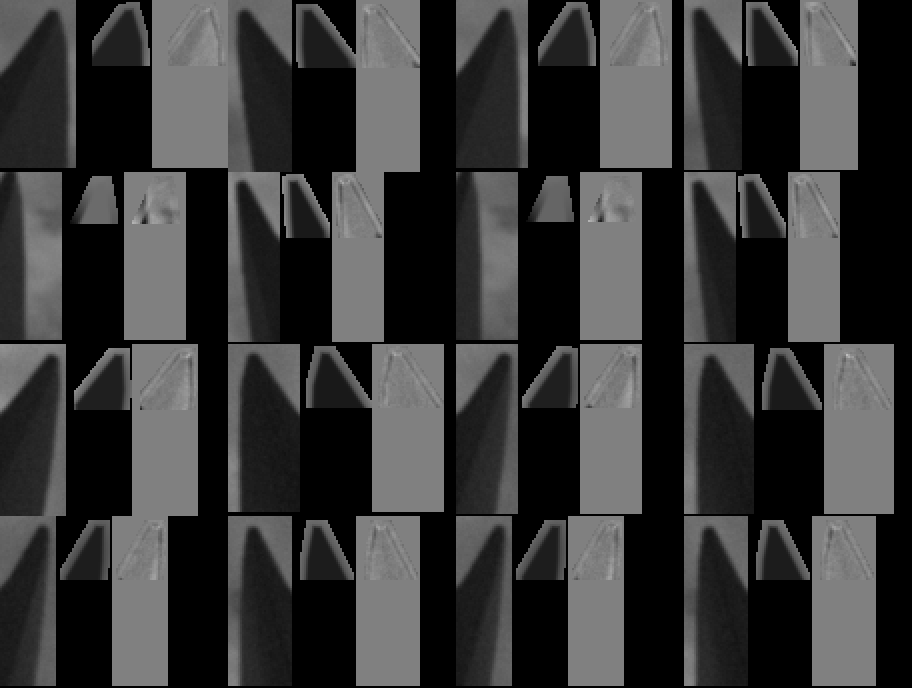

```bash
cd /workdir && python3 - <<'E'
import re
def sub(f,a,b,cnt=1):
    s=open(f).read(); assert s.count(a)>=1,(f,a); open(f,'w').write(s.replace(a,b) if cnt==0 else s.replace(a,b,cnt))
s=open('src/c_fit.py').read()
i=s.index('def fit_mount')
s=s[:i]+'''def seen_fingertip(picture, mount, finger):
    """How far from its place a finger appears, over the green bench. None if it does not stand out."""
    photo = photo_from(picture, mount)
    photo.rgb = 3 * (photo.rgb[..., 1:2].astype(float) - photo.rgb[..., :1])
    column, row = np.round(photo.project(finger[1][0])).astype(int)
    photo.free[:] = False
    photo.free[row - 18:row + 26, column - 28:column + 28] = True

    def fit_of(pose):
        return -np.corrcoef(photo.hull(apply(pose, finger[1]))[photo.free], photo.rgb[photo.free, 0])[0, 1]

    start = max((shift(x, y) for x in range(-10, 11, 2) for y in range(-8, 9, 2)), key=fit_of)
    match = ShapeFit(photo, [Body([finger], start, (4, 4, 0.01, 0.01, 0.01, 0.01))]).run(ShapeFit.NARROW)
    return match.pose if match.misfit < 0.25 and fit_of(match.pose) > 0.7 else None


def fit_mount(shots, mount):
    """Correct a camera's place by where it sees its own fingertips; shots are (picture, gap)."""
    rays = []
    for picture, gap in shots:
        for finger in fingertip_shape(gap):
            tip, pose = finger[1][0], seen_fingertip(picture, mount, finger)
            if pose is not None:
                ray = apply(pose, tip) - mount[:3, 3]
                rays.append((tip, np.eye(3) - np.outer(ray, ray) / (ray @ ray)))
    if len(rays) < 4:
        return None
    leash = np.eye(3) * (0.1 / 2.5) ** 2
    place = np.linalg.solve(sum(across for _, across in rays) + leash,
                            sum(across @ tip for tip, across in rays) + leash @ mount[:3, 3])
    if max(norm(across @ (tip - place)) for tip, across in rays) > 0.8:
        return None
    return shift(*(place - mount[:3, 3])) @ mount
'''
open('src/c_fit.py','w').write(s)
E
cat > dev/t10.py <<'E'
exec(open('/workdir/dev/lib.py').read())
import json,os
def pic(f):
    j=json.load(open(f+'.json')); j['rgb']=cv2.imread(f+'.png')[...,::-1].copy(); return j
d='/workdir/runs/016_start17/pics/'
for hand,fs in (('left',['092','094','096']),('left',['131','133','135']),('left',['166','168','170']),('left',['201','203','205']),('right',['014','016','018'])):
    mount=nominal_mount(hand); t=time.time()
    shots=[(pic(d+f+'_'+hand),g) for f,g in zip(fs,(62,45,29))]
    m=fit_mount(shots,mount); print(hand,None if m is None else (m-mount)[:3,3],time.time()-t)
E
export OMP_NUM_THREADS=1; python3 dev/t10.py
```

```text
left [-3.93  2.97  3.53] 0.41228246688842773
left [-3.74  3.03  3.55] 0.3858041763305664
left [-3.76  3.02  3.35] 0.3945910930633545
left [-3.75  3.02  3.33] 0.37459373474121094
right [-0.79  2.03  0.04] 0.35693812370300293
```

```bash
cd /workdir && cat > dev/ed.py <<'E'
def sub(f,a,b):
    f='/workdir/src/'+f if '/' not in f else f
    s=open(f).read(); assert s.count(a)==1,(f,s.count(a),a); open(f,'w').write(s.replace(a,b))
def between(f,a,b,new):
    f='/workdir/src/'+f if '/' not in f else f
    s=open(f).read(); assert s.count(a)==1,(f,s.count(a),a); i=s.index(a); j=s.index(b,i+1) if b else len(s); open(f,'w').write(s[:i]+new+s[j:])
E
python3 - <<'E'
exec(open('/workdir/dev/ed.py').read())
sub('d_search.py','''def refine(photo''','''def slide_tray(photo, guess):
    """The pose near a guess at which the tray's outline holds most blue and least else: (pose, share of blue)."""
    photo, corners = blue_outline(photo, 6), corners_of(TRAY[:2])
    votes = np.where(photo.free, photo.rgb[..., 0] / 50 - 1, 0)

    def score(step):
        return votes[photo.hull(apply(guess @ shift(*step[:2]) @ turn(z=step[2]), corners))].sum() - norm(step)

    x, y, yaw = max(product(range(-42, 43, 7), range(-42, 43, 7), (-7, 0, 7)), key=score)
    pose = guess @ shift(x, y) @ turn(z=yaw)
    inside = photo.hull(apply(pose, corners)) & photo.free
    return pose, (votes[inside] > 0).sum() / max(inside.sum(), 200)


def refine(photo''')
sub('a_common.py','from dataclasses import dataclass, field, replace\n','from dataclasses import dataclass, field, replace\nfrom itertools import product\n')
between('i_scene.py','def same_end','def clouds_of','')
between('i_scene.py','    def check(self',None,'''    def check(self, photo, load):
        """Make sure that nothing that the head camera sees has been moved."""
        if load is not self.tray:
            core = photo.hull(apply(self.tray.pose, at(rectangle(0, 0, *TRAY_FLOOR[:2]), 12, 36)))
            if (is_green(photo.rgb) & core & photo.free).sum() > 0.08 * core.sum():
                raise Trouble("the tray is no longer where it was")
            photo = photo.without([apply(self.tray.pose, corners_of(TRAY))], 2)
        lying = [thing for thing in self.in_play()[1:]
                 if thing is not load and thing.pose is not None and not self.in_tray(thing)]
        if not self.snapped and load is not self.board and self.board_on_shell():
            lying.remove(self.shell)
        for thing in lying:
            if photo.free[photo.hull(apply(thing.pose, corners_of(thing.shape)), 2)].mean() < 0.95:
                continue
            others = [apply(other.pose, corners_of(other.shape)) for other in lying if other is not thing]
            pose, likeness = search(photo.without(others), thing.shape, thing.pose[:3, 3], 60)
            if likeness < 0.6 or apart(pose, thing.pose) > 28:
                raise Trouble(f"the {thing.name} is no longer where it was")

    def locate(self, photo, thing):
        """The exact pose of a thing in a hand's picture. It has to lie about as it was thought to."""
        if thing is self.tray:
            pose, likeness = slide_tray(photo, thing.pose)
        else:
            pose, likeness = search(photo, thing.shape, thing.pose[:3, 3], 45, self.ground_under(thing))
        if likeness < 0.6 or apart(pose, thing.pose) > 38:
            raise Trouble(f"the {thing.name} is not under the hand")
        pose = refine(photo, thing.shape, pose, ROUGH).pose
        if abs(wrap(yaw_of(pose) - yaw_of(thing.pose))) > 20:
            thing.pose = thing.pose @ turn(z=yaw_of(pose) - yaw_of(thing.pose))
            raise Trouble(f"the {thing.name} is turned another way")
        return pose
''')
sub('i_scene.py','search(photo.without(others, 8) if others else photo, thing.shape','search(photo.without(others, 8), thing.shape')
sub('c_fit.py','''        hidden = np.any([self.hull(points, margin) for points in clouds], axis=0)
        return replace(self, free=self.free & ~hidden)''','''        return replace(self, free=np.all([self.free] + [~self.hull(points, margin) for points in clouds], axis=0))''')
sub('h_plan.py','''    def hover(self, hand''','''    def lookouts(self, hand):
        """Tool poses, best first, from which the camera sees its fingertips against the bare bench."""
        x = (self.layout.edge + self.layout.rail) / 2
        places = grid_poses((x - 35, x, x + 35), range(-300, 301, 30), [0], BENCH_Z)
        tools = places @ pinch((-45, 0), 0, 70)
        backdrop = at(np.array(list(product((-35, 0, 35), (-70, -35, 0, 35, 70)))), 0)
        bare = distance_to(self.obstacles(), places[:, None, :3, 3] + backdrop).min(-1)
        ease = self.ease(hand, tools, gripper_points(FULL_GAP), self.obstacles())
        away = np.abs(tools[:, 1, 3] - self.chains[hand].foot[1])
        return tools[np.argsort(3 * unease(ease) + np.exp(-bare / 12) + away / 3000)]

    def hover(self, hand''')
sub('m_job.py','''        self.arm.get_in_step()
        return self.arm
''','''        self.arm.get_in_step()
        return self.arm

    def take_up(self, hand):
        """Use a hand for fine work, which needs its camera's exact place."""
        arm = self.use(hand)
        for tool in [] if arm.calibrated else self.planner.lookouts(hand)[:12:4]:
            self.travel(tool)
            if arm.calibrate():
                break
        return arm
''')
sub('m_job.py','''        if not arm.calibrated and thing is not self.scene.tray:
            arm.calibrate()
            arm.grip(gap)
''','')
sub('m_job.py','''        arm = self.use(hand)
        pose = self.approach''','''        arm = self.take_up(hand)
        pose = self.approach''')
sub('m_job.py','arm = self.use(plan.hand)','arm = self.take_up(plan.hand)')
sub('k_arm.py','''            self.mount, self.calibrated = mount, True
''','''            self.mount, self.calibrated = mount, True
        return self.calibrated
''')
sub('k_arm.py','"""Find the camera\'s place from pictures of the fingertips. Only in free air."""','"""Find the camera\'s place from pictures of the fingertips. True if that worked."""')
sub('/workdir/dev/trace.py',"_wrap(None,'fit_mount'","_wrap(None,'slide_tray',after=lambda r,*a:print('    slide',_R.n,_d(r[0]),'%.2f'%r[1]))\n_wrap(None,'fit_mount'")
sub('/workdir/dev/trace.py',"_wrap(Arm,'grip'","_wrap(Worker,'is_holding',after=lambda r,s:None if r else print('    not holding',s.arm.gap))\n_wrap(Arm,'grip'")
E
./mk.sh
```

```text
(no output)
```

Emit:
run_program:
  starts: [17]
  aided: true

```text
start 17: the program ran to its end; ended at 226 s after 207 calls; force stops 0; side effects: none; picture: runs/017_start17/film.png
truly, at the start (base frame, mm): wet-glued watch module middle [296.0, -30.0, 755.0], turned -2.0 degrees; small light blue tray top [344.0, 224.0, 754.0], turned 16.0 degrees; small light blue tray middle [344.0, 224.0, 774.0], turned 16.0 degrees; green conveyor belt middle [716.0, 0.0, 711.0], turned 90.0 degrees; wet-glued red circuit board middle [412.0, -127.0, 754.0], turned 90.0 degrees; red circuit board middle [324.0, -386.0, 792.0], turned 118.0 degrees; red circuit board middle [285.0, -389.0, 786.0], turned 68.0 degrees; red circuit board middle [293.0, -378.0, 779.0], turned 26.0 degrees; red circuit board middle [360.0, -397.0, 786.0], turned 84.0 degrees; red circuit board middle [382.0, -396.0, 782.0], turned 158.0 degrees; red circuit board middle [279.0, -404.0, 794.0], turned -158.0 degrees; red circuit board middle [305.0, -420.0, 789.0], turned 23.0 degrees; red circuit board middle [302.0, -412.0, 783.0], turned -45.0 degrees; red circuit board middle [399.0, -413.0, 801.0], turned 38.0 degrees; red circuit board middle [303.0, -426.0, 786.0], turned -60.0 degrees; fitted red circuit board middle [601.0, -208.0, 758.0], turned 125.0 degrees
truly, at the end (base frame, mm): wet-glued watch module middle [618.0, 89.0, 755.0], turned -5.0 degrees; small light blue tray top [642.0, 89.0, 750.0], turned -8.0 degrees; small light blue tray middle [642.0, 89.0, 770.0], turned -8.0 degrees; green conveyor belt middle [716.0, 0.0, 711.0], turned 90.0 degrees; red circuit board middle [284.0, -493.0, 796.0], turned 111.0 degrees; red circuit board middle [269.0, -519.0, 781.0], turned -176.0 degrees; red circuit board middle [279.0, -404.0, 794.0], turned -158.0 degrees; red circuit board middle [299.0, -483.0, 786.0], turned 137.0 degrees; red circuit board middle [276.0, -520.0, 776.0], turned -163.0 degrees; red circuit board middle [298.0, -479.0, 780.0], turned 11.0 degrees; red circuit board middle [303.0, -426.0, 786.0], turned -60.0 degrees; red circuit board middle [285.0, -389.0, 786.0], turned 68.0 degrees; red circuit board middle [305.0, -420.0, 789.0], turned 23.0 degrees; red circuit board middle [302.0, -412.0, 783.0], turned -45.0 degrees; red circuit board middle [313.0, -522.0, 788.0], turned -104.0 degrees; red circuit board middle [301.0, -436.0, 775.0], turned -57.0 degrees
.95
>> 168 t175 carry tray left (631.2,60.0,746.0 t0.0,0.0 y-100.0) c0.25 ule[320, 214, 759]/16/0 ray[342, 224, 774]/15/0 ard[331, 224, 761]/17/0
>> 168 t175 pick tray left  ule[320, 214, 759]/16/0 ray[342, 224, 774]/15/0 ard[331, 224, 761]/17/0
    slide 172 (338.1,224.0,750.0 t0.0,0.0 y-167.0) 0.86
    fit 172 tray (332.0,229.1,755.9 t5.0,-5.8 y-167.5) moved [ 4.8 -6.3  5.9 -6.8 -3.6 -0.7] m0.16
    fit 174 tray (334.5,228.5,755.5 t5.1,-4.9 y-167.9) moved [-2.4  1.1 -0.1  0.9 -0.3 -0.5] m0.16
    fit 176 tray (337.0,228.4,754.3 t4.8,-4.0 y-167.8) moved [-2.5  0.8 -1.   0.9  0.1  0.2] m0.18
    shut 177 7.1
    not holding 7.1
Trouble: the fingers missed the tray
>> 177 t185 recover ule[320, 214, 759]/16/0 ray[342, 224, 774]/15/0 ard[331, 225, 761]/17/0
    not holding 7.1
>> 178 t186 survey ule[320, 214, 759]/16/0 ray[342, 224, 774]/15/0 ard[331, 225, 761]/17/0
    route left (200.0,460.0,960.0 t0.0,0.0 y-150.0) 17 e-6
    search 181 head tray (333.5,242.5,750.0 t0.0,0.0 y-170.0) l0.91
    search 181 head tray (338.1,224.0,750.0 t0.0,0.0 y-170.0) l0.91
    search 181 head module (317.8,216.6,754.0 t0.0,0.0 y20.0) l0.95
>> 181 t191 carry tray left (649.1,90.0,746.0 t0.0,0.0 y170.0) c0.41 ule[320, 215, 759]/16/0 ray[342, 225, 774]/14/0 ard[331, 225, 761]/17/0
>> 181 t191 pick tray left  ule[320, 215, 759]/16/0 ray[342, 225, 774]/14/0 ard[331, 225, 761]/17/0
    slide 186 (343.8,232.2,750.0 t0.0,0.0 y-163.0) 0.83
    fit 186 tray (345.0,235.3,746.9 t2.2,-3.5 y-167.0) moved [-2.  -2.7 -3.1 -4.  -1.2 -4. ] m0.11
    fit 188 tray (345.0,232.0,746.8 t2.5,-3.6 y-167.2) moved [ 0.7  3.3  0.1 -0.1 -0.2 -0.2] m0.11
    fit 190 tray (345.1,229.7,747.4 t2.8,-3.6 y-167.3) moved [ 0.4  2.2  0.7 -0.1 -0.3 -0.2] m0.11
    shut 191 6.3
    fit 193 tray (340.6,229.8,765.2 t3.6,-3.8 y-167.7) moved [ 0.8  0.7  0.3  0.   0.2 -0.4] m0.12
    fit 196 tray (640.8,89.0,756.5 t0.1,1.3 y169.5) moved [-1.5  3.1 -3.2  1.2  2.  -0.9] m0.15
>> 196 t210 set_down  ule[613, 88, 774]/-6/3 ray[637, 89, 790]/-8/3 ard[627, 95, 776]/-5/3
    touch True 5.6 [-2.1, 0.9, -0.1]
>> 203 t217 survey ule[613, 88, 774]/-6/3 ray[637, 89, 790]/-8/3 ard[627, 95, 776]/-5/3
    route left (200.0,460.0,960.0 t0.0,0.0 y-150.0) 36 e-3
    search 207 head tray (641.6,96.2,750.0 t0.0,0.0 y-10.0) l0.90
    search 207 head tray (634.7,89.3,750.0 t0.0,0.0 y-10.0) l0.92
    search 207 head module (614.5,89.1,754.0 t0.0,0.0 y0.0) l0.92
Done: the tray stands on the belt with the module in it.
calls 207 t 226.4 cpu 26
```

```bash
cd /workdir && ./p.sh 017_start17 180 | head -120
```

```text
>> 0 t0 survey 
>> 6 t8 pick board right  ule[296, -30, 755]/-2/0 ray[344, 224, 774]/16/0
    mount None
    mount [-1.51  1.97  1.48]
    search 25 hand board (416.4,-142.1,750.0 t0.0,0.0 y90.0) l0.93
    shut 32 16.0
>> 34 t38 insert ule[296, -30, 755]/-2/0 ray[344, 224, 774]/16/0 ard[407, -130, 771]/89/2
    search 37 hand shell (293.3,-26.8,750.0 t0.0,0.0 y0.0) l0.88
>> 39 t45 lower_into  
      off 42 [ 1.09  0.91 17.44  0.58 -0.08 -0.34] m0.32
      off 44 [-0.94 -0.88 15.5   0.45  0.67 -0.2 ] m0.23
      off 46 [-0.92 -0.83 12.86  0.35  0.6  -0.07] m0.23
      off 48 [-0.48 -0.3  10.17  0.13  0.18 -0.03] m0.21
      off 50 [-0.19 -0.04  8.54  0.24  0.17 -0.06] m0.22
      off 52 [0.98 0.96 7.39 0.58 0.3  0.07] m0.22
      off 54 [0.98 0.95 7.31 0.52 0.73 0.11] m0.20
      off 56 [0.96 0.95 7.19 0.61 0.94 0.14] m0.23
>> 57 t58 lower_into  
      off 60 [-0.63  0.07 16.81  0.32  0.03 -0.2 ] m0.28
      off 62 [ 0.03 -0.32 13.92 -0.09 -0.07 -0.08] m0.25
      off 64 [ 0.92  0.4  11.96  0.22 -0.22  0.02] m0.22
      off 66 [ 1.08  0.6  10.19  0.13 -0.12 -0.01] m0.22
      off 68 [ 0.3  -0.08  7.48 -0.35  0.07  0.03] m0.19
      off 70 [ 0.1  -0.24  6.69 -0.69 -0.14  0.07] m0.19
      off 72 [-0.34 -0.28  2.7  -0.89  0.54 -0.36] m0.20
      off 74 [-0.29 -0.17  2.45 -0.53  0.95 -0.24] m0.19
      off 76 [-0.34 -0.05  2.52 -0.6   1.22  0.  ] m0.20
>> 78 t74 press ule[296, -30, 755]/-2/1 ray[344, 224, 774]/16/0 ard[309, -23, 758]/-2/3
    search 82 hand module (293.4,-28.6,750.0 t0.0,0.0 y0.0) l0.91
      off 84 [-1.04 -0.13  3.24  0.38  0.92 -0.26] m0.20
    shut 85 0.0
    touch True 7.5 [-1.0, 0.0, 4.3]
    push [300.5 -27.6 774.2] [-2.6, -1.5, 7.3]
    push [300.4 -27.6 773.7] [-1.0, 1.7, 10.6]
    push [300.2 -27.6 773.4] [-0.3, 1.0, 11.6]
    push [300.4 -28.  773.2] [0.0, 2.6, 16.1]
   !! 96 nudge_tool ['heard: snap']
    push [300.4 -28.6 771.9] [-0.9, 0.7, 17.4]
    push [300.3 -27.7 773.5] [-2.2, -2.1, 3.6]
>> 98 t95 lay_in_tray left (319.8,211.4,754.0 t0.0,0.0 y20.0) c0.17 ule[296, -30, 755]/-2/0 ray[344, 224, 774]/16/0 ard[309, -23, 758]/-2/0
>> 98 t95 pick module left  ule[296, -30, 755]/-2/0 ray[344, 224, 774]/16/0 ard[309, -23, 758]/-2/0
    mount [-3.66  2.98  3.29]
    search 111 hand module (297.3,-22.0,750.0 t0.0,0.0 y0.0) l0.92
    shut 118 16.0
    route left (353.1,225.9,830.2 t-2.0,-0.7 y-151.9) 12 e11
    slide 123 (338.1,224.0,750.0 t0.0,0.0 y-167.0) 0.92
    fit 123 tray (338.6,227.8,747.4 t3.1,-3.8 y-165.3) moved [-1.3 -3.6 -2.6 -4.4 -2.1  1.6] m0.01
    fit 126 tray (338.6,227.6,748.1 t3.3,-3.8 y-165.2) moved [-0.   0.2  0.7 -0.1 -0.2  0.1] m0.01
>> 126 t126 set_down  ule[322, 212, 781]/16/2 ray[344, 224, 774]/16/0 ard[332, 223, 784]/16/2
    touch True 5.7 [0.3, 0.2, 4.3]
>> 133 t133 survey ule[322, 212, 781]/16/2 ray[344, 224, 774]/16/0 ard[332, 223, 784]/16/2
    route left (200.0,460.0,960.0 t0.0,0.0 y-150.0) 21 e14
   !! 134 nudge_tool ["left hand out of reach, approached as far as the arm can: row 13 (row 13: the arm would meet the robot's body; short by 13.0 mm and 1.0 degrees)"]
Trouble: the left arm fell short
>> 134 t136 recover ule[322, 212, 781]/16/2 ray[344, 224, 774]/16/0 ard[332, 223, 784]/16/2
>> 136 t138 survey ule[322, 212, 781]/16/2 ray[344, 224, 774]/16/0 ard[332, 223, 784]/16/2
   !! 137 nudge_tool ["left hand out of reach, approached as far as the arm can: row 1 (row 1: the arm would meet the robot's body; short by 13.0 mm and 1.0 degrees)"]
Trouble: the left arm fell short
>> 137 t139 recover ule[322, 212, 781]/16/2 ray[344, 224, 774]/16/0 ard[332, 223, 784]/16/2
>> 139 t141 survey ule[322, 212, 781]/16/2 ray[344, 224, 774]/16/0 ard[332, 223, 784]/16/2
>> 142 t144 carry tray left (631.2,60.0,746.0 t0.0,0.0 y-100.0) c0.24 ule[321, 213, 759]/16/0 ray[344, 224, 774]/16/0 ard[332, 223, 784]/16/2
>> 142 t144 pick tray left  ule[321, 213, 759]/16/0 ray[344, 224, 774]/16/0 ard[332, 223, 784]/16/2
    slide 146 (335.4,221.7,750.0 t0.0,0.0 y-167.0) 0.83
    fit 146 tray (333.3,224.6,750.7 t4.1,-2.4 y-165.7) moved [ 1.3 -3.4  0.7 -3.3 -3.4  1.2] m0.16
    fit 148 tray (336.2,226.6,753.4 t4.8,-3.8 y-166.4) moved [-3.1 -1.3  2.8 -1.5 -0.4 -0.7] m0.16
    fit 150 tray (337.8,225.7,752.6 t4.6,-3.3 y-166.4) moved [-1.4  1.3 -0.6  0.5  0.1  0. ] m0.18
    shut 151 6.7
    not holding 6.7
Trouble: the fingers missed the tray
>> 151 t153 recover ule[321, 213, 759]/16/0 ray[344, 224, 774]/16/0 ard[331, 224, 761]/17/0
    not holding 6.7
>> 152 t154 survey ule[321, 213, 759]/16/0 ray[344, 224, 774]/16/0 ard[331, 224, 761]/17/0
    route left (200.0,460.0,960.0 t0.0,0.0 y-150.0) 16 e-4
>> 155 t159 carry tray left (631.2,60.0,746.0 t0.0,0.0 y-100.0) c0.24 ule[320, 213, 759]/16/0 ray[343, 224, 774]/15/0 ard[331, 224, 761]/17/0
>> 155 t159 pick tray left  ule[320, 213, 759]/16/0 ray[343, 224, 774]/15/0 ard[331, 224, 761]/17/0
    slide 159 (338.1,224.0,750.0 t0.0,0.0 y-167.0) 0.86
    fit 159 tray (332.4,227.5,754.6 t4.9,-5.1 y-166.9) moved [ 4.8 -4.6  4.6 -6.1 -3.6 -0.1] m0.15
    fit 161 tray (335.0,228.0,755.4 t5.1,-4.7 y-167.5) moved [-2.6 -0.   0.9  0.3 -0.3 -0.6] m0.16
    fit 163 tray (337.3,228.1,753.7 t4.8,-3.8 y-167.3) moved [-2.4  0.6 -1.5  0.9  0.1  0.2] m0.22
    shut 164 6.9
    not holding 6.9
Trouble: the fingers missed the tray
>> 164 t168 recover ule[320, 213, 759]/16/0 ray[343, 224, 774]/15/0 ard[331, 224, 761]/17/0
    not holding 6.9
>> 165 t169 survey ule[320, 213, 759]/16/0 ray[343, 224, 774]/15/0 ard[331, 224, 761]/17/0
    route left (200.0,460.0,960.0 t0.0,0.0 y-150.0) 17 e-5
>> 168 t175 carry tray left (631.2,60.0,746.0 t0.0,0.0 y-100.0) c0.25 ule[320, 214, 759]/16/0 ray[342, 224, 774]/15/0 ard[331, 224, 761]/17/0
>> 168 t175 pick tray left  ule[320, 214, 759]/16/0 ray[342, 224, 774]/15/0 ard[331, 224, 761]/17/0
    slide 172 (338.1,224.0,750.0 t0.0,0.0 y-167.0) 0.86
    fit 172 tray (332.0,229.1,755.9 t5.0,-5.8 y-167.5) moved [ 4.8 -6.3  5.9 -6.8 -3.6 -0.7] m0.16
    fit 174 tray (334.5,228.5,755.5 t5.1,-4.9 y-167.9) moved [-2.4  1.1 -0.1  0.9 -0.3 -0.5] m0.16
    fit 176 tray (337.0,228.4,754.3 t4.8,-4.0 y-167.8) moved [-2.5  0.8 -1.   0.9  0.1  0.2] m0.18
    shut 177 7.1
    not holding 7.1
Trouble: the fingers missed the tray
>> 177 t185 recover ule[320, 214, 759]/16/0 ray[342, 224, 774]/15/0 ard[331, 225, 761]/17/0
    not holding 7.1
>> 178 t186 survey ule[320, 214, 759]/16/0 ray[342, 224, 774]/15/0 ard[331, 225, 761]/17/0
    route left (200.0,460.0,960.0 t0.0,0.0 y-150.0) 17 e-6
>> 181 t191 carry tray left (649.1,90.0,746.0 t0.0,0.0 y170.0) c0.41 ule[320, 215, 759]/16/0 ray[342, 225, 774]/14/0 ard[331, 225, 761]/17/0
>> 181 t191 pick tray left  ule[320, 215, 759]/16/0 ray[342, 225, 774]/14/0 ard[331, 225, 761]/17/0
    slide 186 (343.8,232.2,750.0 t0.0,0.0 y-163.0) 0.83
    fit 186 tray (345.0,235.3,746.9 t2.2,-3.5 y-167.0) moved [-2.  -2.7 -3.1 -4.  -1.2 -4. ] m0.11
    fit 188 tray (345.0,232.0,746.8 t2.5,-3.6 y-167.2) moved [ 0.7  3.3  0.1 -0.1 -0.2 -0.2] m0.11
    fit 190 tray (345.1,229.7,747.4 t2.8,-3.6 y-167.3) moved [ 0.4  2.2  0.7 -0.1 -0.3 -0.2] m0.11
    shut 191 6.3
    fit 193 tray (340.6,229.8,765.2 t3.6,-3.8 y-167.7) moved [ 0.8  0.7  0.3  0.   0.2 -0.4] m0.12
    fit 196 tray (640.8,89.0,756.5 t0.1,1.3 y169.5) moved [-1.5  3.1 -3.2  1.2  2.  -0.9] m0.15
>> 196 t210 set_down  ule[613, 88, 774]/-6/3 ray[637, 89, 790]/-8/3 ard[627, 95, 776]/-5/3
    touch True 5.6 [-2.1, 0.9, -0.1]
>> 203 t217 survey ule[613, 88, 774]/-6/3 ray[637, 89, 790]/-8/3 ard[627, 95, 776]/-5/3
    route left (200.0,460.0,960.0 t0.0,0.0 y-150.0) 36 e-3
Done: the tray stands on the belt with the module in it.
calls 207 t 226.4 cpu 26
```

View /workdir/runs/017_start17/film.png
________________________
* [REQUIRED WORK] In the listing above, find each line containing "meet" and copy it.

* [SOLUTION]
   !! 134 nudge_tool ["left hand out of reach, approached as far as the arm can: row 13 (row 13: the arm would meet the robot's body; short by 13.0 mm and 1.0 degrees)"]
   !! 137 nudge_tool ["left hand out of reach, approached as far as the arm can: row 1 (row 1: the arm would meet the robot's body; short by 13.0 mm and 1.0 degrees)"]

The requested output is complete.